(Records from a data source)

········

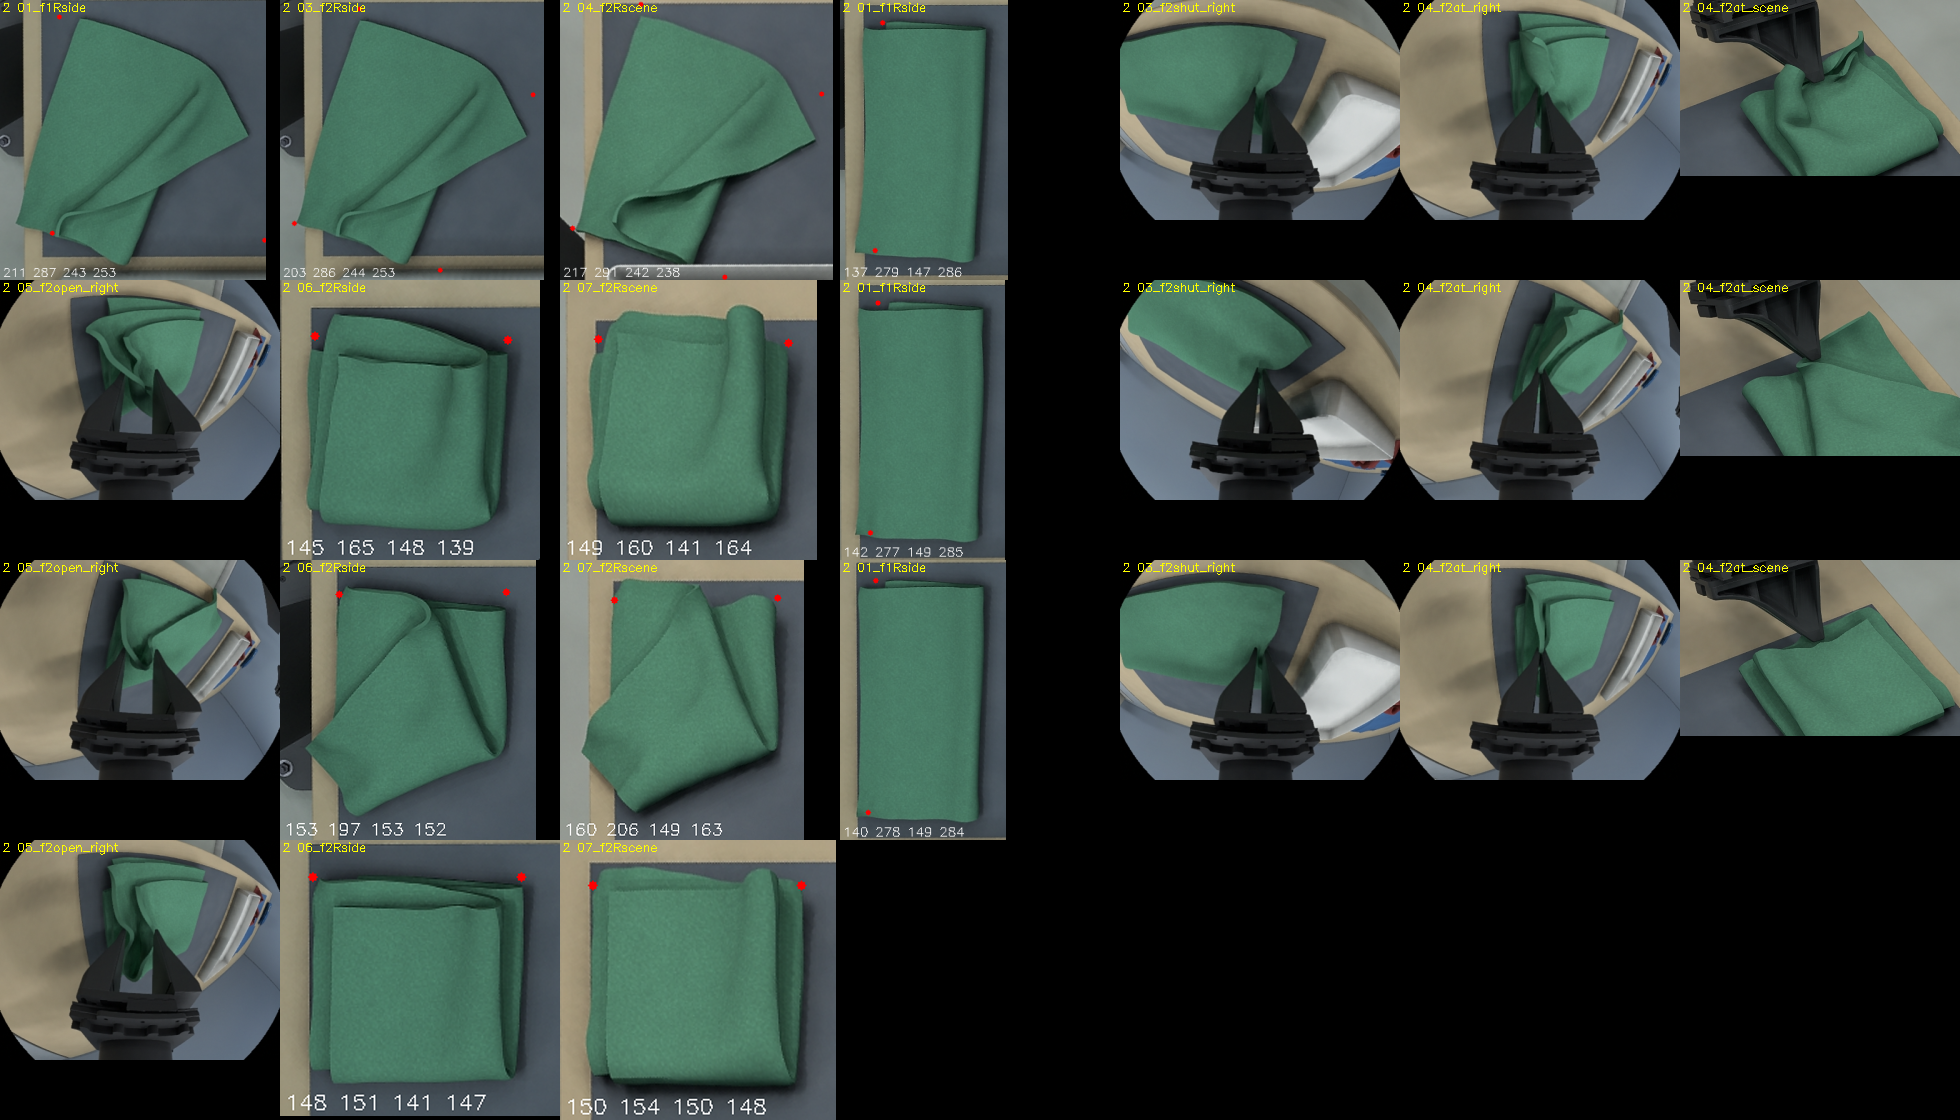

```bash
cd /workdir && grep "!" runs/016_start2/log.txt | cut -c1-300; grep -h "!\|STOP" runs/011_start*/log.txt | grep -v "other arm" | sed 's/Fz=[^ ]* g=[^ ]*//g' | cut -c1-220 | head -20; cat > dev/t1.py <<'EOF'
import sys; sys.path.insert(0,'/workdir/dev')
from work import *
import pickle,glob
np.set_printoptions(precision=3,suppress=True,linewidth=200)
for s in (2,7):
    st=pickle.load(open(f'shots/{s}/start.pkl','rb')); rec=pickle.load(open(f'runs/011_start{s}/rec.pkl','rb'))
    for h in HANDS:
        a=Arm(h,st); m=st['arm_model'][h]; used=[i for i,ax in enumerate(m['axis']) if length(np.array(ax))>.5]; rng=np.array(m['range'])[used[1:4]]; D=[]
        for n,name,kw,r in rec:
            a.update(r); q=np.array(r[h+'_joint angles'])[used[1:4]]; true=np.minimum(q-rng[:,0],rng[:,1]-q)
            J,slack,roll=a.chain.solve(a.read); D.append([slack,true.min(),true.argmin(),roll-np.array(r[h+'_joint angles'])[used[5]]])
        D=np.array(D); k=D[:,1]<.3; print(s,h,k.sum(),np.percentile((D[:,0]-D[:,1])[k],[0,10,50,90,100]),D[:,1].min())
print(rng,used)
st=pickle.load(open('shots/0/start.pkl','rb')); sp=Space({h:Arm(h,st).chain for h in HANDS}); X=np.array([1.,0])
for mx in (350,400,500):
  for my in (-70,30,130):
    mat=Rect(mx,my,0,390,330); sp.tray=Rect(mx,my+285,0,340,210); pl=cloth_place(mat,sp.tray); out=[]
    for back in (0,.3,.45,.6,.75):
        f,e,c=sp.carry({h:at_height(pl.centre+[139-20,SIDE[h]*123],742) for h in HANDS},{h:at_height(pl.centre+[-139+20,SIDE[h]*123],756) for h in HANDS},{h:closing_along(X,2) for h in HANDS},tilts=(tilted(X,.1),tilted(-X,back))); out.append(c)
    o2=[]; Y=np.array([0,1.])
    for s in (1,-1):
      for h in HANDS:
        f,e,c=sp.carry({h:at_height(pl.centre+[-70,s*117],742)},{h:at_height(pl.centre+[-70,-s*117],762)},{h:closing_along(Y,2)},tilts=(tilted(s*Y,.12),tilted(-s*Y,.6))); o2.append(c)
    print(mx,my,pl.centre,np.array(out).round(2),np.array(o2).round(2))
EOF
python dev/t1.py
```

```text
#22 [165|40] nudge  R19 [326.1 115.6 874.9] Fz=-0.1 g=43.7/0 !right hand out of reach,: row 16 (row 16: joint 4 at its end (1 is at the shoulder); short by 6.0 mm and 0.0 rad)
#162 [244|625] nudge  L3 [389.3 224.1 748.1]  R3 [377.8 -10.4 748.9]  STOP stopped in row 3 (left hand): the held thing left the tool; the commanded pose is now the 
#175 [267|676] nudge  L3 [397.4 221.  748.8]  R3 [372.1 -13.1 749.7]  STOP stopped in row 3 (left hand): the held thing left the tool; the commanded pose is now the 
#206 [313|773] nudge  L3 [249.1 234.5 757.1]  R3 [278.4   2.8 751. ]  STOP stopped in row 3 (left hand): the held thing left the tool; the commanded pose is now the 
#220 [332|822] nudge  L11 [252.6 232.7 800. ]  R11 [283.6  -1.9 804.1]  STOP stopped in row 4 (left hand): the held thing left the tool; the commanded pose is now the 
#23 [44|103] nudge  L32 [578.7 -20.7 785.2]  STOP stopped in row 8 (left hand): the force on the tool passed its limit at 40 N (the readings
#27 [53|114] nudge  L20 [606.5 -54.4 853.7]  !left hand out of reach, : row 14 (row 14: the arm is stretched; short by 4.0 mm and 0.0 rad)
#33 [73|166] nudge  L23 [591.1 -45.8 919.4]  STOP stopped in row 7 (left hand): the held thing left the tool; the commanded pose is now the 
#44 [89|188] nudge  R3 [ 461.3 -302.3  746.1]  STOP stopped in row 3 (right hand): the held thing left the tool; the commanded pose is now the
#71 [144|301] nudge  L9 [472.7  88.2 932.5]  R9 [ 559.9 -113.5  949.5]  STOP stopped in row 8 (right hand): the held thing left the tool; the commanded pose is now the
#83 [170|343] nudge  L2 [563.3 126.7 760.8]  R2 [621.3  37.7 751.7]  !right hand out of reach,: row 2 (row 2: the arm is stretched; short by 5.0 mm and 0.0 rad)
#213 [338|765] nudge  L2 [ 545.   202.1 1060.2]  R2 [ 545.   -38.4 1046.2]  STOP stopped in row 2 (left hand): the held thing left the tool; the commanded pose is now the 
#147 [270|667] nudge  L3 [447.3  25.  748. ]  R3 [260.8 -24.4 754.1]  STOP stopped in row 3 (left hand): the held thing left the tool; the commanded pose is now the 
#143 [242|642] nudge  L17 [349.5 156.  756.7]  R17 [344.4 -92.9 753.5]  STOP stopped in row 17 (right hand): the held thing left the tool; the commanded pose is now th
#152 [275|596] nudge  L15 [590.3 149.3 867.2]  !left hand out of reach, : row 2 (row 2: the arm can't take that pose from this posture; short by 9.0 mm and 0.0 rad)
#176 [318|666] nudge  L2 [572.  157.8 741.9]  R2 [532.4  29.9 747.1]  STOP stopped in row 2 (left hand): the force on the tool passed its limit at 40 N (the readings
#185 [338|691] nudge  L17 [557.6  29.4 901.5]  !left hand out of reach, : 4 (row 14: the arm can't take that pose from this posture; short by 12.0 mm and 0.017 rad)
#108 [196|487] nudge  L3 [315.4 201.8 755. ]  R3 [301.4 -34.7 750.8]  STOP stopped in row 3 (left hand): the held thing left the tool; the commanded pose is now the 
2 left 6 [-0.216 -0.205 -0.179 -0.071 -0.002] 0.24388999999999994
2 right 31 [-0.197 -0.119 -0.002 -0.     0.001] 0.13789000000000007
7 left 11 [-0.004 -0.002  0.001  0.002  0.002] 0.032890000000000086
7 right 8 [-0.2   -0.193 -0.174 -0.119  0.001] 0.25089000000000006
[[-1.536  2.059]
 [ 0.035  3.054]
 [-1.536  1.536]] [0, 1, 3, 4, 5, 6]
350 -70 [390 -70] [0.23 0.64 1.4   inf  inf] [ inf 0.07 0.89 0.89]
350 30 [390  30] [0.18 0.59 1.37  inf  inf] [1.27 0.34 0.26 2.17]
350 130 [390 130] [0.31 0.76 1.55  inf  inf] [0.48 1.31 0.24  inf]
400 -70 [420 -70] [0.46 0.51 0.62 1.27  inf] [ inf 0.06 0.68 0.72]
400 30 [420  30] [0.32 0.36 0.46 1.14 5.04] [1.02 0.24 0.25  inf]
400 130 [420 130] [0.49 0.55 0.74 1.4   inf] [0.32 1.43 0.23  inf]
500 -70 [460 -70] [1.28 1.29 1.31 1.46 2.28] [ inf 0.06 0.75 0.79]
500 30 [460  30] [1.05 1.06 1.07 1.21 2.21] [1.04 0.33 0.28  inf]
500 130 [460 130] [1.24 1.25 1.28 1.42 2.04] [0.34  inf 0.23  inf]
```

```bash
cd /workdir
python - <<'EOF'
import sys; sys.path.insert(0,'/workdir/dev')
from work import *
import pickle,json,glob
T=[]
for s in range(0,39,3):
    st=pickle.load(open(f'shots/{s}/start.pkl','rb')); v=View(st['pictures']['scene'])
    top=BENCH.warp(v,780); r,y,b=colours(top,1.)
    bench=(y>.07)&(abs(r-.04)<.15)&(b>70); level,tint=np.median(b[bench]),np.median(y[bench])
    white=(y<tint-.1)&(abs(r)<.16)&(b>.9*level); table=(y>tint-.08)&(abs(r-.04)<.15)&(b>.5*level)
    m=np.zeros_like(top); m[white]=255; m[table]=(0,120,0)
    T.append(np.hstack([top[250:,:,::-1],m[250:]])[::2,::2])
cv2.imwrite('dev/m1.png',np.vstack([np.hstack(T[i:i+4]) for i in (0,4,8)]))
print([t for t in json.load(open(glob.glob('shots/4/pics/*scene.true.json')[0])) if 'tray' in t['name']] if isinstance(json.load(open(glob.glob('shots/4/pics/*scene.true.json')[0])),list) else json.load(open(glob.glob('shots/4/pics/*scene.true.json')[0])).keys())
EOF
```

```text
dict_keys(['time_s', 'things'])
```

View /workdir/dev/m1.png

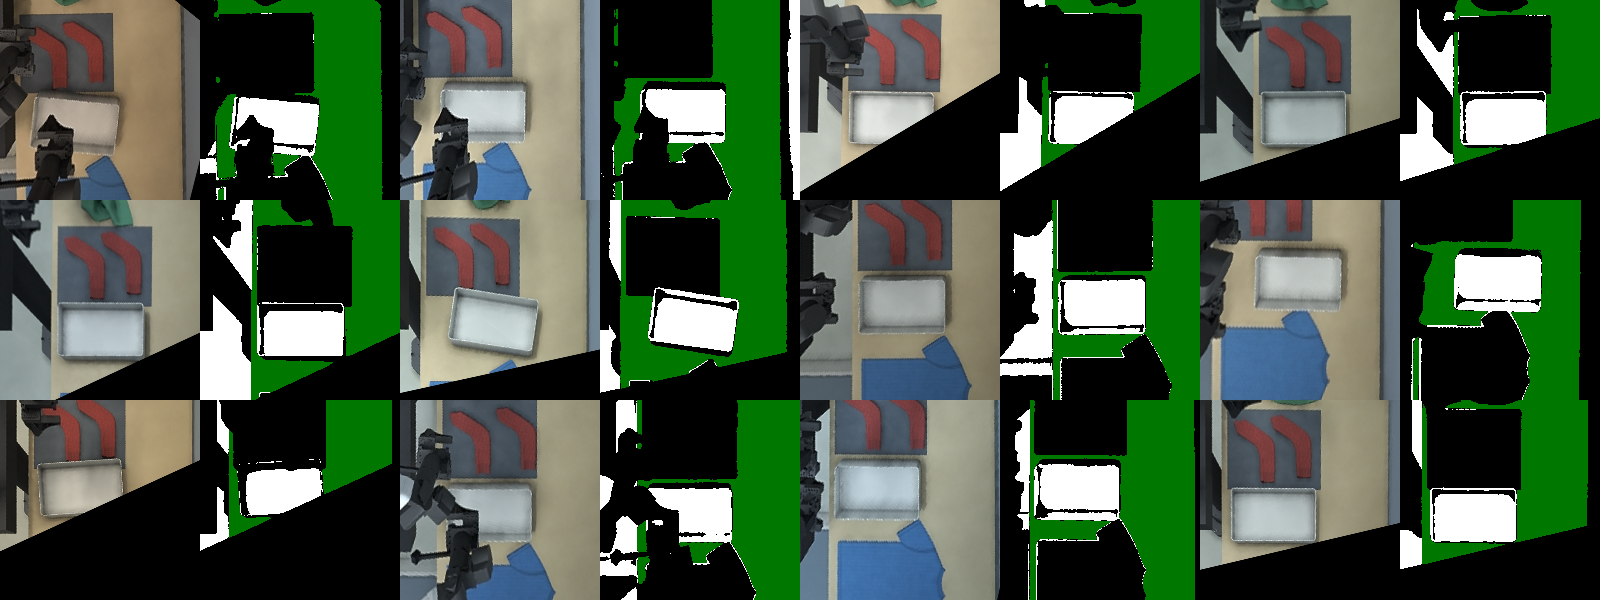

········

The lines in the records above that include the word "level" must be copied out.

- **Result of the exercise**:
    bench=(y>.07)&(abs(r-.04)<.15)&(b>70); level,tint=np.median(b[bench]),np.median(y[bench])
    white=(y<tint-.1)&(abs(r)<.16)&(b>.9*level); table=(y>tint-.08)&(abs(r-.04)<.15)&(b>.5*level)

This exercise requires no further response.